Durant le scrutin,deux personnes furent tuées dans des incidents à M’bengué, dans le Nord, et les opérations de vote furent perturbées dans plusieurs villes de province. Alors que tous les observateurs étaient unanimes sur la très faible participation, les résultats officiels avanceront un taux de participation de 56 % et, dont 96,5 % des voix pour Henri Konan Bédié.
Victoire à la soviétique pour Henri Konan Bédié qui, entrera dans l’histoire comme l’inventeur de la xénophobie, de la haine de l’étranger, de la haine de l’autre, le concept de l’ivoirité qui engagea la Côte d’Ivoire à partir de cette élection présidentielle dans une spirale de guerre.

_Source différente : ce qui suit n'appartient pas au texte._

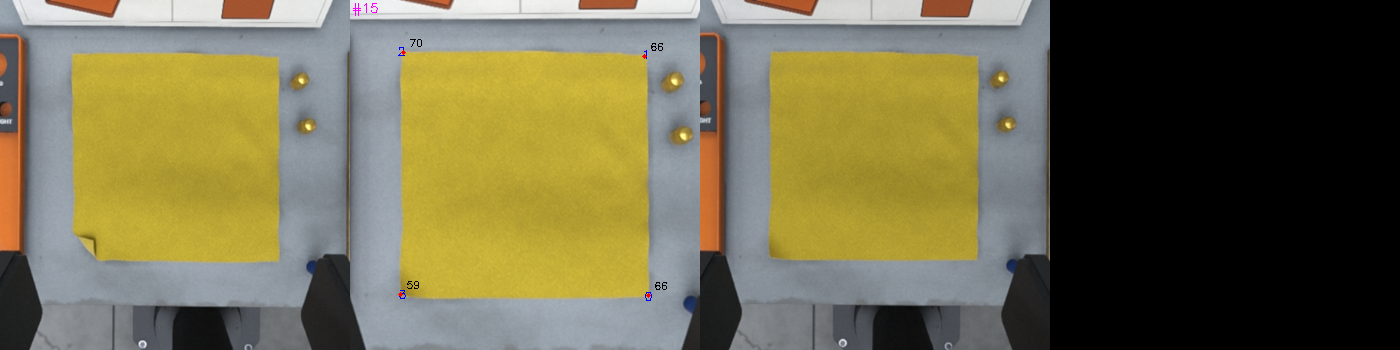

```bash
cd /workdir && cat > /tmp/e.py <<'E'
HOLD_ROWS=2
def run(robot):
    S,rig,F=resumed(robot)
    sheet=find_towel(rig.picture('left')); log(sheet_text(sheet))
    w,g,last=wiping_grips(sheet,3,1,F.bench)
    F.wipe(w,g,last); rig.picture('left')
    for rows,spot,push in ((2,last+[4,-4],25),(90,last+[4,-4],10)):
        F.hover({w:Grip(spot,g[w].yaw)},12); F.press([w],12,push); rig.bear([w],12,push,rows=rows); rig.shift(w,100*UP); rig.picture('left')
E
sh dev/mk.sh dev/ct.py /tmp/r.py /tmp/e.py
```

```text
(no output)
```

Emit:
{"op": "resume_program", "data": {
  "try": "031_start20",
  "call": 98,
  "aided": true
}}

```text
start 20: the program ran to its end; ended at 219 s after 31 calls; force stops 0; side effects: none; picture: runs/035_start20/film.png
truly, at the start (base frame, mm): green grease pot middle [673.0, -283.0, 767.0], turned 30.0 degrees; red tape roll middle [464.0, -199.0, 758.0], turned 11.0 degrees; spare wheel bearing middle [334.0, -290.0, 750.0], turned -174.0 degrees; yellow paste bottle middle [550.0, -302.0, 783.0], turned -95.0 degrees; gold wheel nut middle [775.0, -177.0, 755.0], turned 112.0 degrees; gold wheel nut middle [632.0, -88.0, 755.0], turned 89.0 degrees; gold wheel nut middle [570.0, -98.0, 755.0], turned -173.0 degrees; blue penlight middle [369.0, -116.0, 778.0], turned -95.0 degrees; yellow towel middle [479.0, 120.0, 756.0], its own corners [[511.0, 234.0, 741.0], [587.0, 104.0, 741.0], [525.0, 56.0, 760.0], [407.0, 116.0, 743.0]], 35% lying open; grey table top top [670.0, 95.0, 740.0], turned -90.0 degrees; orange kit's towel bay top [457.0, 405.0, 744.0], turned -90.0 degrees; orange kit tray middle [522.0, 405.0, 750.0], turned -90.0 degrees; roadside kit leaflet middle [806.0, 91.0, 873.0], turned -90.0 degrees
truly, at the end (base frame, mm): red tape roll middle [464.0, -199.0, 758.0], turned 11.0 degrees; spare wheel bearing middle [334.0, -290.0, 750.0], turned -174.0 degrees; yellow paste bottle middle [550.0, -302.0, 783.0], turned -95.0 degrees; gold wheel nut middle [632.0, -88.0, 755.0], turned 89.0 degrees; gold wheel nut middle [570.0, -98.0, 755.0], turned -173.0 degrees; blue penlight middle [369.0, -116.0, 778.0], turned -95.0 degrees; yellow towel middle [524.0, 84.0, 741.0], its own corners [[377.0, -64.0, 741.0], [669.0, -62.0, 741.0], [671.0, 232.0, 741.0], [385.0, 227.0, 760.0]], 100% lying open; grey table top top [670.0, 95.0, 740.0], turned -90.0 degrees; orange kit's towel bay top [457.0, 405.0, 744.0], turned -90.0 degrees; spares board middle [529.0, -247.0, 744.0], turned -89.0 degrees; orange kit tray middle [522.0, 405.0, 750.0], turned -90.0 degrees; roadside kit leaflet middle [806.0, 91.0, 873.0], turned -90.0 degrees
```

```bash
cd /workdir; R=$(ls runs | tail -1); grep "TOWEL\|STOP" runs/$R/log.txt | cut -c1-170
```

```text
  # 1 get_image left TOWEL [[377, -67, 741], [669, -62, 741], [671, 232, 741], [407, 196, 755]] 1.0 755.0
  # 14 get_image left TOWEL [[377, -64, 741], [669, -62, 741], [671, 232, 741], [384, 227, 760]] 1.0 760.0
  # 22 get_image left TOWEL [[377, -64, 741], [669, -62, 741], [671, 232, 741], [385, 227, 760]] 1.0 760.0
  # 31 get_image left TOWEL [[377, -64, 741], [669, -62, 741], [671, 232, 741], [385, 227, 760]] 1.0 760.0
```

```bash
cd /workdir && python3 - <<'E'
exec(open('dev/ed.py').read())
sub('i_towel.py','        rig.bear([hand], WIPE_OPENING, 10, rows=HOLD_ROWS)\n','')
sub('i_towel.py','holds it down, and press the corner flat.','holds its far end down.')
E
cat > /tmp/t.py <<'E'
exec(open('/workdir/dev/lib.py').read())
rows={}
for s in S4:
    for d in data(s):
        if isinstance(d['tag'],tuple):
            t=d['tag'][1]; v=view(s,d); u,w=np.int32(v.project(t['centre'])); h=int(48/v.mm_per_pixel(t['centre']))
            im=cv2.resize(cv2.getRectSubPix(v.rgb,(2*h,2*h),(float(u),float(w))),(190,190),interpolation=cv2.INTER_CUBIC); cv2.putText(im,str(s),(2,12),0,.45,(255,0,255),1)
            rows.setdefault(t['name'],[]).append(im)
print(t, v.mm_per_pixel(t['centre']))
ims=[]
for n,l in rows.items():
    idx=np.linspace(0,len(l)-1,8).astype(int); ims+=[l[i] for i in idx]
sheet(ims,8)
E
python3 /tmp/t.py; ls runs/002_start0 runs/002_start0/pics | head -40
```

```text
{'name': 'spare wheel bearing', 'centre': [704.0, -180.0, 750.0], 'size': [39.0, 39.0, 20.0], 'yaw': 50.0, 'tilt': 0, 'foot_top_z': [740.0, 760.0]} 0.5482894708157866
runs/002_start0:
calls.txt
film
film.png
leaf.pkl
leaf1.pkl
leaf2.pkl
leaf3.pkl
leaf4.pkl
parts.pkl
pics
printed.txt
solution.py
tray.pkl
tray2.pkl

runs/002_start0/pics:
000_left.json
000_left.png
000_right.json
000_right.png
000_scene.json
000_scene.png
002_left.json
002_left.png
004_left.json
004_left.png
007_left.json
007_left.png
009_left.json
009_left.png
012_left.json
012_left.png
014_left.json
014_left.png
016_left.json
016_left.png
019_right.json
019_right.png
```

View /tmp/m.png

Selon un bilan officiel, dix personnes avaient été tuées dans les violences politiques en un mois. En outre, la rivalité historique entre baoulés (ethnie de Bédié et d’Houphouët) et bétés dans le centre-ouest du pays s’était vivement ravivée à l’occasion de ce scrutin et avaient fait 23 morts entre le 20 et le 25 octobre, selon un bilan officiel.
Et dans le lot des personnes arrêtées, Charles Blé, secrétaire-général à l’organisation de la Fédération estudiantine et scolaire de Côte d’Ivoire (FESCI, officiellement dissoute depuis 1991), Guillaume Soro Kigbafori, à l’époque secrétaire-général de la FESCI, détenus avec six autres camarades à l’école de police d’Abidjan. Guillaume Soro avait été le premier interpellé dès le 27 septembre pour avoir critiqué dans un journal l’interdiction de toute manifestation pendant la période électorale. Tous ces leaders estudiantins furent finalement libérés le 2 décembre. On les retrouvera au devant de la scène en 2002.
Henri Konan Bedié n’a jamais joué un rôle positif pour la réconciliation en Côte d’Ivoire. Il n’est pas prêt à laisser la place à une nouvelle génération.